Carbon-permeated magnetically actuated self-assembled cilia for heavy metal adsorption

Heavy metal contamination resulting from industrialization has become a pressing issue, prompting research on effective adsorbents for heavy metal adsorption and recovery. One promising approach involves incorporating magnetic particles into the adsorbent to enhance adsorption efficiency through magnetic manipulation. Moreover, among fluid-generating structures, magnetically actuated artificial cilia that can induce fluid flow through ciliary motion are notable examples. This paper proposes the first known study of magnetically actuated selfassembled artificial cilia (MSC), which generates fluid flow through magnetic actuation, with carbon permeation for heavy metal adsorption and desorption.

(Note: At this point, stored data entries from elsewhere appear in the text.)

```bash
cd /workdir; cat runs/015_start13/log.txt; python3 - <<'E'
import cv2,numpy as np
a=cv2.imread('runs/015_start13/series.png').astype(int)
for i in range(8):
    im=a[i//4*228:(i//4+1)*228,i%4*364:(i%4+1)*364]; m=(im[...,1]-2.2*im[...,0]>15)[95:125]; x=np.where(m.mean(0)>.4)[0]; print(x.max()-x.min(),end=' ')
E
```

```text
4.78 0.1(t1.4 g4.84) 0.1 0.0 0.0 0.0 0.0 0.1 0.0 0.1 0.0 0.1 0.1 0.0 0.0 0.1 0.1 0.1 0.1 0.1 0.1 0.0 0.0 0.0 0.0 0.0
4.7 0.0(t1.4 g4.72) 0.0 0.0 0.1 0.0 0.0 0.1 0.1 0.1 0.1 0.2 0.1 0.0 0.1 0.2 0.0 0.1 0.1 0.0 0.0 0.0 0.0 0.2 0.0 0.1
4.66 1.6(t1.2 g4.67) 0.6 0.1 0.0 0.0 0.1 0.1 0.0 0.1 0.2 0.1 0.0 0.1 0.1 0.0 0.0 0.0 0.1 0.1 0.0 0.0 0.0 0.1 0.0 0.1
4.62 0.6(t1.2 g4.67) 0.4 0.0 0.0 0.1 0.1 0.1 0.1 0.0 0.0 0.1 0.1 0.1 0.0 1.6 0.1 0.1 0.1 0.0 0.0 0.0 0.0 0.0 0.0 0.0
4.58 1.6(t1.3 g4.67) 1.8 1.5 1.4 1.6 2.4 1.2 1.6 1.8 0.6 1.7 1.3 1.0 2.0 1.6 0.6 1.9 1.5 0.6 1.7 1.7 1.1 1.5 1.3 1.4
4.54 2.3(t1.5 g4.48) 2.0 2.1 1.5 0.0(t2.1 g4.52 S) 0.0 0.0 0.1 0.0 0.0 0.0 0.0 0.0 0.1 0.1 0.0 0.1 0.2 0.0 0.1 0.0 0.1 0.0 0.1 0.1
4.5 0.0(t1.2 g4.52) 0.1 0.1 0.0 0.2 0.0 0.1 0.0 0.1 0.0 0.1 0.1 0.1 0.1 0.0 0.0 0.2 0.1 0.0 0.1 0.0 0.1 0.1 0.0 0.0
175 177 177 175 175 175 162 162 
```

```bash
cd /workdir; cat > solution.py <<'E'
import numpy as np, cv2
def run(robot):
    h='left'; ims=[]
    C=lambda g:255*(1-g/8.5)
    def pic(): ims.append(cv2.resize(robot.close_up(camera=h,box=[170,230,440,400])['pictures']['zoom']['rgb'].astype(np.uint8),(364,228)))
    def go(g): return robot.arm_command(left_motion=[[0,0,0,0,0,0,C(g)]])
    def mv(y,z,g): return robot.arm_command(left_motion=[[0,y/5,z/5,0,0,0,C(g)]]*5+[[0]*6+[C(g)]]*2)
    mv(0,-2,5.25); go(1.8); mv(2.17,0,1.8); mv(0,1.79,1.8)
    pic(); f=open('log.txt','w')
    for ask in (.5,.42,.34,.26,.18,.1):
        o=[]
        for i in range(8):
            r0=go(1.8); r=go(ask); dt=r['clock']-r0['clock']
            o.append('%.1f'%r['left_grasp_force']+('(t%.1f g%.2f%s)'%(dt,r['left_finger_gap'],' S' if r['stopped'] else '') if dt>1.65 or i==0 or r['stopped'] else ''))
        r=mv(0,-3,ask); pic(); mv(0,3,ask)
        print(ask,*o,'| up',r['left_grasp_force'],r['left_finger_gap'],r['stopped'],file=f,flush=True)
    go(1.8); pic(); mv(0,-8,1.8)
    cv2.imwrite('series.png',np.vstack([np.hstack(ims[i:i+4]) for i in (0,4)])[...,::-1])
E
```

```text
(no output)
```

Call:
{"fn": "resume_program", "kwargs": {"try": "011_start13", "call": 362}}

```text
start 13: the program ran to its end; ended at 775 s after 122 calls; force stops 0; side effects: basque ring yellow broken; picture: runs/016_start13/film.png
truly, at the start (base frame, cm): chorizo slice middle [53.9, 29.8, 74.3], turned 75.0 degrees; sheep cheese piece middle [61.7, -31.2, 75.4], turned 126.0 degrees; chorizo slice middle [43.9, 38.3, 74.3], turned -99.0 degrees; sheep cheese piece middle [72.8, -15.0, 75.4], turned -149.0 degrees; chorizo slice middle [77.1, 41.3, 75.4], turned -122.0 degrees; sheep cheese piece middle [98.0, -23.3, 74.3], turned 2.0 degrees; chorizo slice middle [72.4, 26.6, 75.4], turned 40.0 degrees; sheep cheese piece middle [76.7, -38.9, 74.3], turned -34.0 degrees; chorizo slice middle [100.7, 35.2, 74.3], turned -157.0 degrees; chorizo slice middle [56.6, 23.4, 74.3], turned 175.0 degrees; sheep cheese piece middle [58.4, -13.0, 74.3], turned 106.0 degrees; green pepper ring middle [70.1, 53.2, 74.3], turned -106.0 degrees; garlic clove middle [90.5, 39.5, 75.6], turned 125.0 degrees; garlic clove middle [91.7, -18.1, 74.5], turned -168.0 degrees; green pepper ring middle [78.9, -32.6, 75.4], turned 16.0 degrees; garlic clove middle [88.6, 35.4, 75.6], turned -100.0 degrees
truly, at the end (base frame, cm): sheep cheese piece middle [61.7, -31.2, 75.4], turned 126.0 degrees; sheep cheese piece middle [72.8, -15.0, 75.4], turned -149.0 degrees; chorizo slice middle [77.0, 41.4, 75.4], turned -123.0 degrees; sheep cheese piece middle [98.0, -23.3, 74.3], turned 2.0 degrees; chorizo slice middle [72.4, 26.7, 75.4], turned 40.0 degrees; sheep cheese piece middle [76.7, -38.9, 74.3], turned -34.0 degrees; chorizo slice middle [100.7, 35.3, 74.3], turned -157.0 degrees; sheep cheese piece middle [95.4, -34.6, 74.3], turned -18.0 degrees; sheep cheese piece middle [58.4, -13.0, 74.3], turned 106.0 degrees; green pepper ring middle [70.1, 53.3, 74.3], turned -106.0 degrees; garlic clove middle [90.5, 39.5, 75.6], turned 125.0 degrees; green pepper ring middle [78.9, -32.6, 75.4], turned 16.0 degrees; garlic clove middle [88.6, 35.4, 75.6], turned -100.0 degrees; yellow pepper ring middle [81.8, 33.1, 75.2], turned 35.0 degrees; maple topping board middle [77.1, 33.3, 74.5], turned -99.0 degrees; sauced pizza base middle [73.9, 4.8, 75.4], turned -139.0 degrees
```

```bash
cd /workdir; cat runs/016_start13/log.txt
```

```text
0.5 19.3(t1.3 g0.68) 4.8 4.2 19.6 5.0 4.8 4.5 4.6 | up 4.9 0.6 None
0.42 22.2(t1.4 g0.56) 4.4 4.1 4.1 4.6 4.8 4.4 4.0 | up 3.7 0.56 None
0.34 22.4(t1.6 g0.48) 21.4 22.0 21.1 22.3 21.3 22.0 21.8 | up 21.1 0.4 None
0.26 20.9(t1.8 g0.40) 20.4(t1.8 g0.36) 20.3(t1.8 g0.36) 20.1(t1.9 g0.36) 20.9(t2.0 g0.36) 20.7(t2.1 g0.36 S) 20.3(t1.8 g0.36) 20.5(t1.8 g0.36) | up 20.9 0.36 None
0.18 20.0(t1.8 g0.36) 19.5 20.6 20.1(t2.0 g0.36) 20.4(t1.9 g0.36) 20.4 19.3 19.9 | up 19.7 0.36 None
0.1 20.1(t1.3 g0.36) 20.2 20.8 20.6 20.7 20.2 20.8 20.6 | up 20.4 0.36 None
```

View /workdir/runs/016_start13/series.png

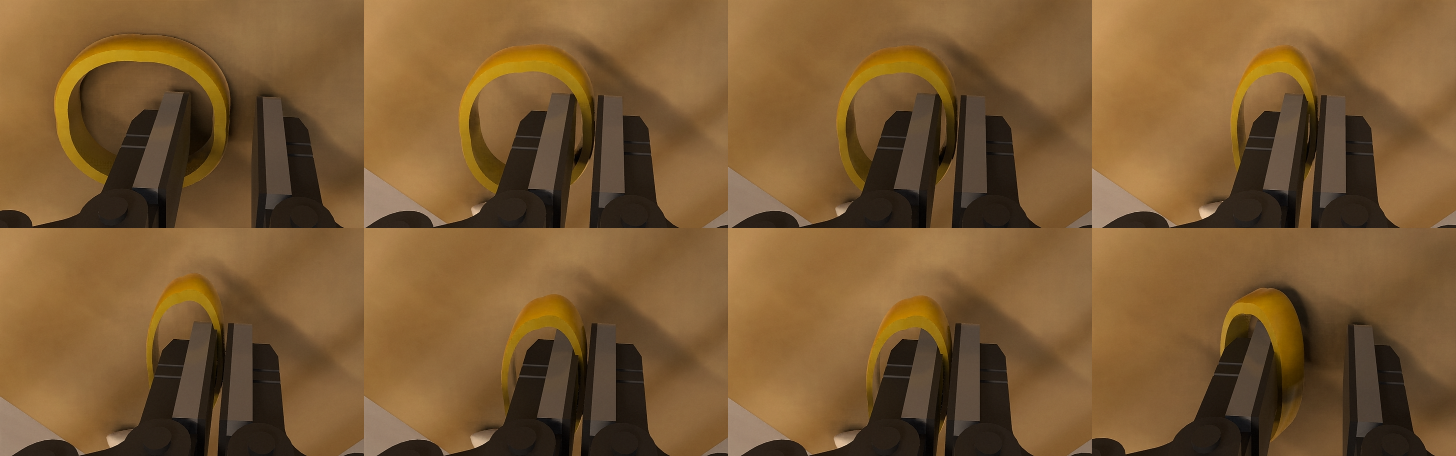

We perform various experiments focusing on lead ion adsorption and desorption using the carbon-permeated MSC. Among carbon materials, MSC integrated with multiwalled carbon nanotubes (MWCNT) exhibits superior adsorption performance and capacity. The lead-ion adsorption performance of MWCNT-permeated MSC (M-MSC) is evaluated under varying environmental conditions, showing an increase in adsorption capacity of 11 times and a higher adsorption rate constant when actuated. The reusability of M-MSC is confirmed through repeated experiments, and an in situ channel experiment is implemented. In the future, the proposed carbon-permeated MSC is expected to be applied to remove heavy metal contaminants from fluid systems and specialized medical devices like hemodialysis machines.